CRÍMENES HUMANITARIOS
Por HERMANN TERTSCH
ABC Viernes,
27.04.18
La superioridad moral de la izquierda justifica cada vez más
la violación de las leyes
EN la Oficina Federal para Migración y Refugiados en la
ciudad alemana de Bremen ha estallado un escándalo colosal. La anterior jefa de
este departamento federal concedió al menos 2.000 certificados injustificados
de asilo político, permiso de residencia y cuantiosa ayuda social a otros
tantos inmigrantes indocumentados. Otorgó las documentaciones de forma
clandestina y sin controles ni otros trámites. El ministro del Interior, Horst
Seehofer, ha anunciado una comisión de investigación. No está claro que la
acusada recibiera contraprestaciones de mafias ni que exigiera dinero a los
beneficiados. Es más, parece probable que Ulrike B. actuara por
«humanitarismo». Surge así un nuevo caso de la plaga que lentamente abre
grietas en los cimientos de la sociedad occidental: el delito, el crimen con
fines humanitarios. Probos ciudadanos y leales funcionarios deciden delinquir
por una causa que ellos consideran buena y moralmente superior a las leyes de
su patria u otras. La superioridad moral justifica la violación de las leyes.
Siempre hubo funcionarios desleales por causas ideológicas. Pero nunca ha
habido tantos europeos como hoy que creyeran que sus buenas intenciones les
eximen de cumplir leyes.
El auge del humanitarismo es un complejo fenómeno cultural
de las sociedades desarrolladas modernas. Alimentado por un complejo de
culpabilidad histórica y mala conciencia por su mayor bienestar en un mundo
cuyas desgracias se comparten de forma permanente e inmediata. Dicho
humanitarismo favorece un sesgo ideológico que la izquierda ha convertido en un
instrumento de implacable y brutal eficacia en la lucha política. Con el
humanitarismo como baluarte y el sentimiento como suprema motivación mantiene
una permanente competencia entre individuos y grupos por demostrar mayor
compasión con tragedias ajenas, mayor empatía con grupos desfavorecidos, mayor
sensibilidad frente al dolor ajeno. Gran ejemplo es el primer ministro
canadiense Trudeau, que llora por los gais y por los delfines, por tribus
ignotas o por los niños bolivianos. Trudeau abrió sus fronteras a quienes
«huyeran» de Trump. Angela Merkel también permitió la entrada incontrolada a
muchos que no cumplían las condiciones, violando leyes alemanas y europeas. En
la crisis desde 2015, el único que cumplió la ley fue el húngaro Viktor Orban.

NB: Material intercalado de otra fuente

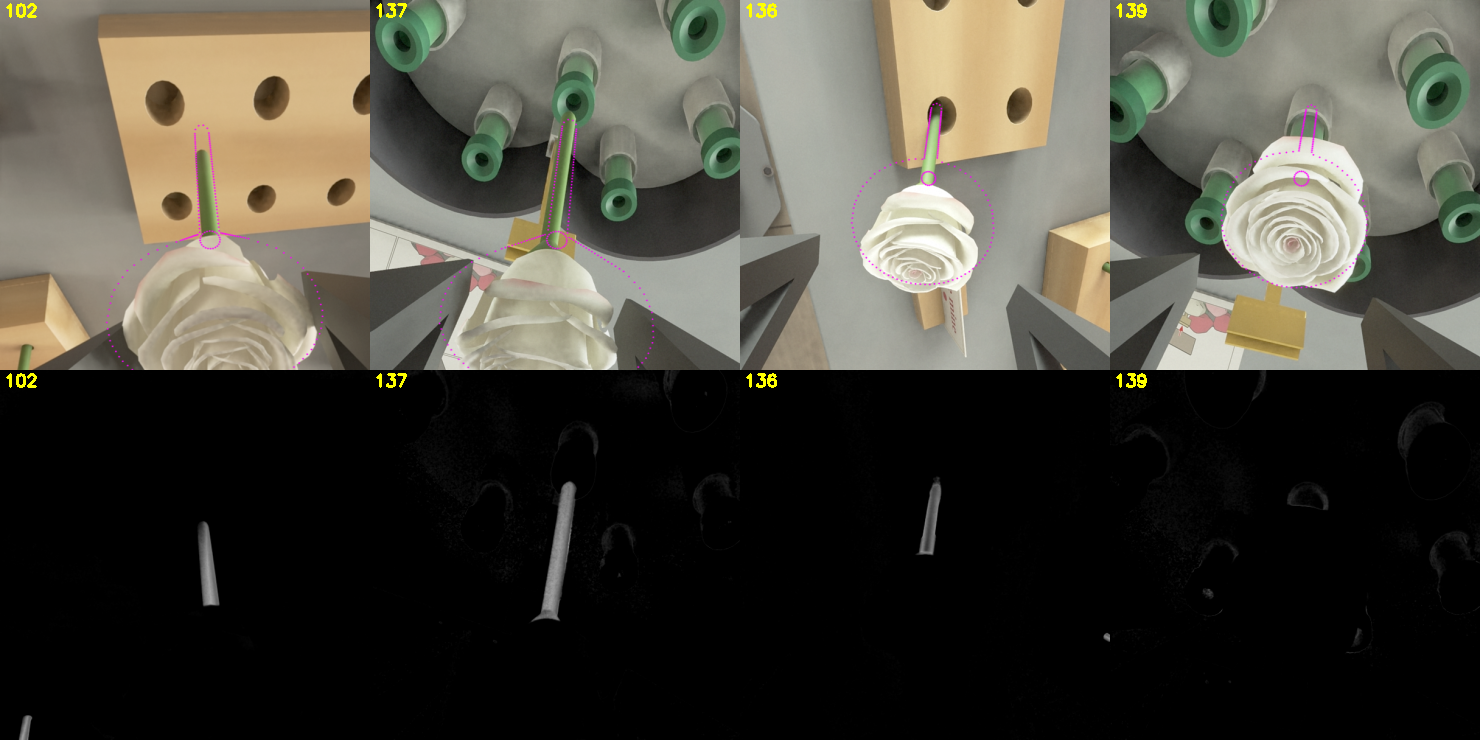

Le cayó encima toda la ira política y mediática. Todos aplaudieron a Merkel.
Hoy han olvidado a los refugiados y a esos alemanes, los más pobres, a los que
aquello cambió la vida drásticamente para mal.
Si los gobernantes violan las leyes para agitar los
sentimientos y demostrar ser mejores que otros, a nadie debe extrañar que surjan
por doquier los «robinhood» del mundo globalizado, héroes humanitarios
dispuestos a despreciar toda ley para «ayudar al débil». Servidores públicos y
ONG no se limitan a socorrer a náufragos sino se vuelcan al tráfico de
inmigrantes, periodistas actúan de agitadores en campos de refugiados. En
España hoy, por desgracia esa plaga se multiplica por una tradición de
tolerancia abusiva surgida del complejo antiautoritario tras la dictadura. Hoy
ya genera la sistemática exigencia de impunidad para toda transgresión, menos
las que imponga la propia hegemonía ideológica izquierdista. La extrema
izquierda y el separatismo hace mucho ya que públicamente rechazan e ignoran,
luego violan, todas las leyes que les importunen, como dijo abiertamente la hoy
alcaldesa de Barcelona. Como rechazan toda sentencia que no les guste hasta el
punto de la coacción sistemática y el linchamiento mediático de los jueces. La
permanente subversión de las leyes, con pretensiones humanitarias o
liberadoras, de los peores lastres de la agónica socialdemocracia, es una
inmensa amenaza para el Estado de Derecho y la libertad en Europa.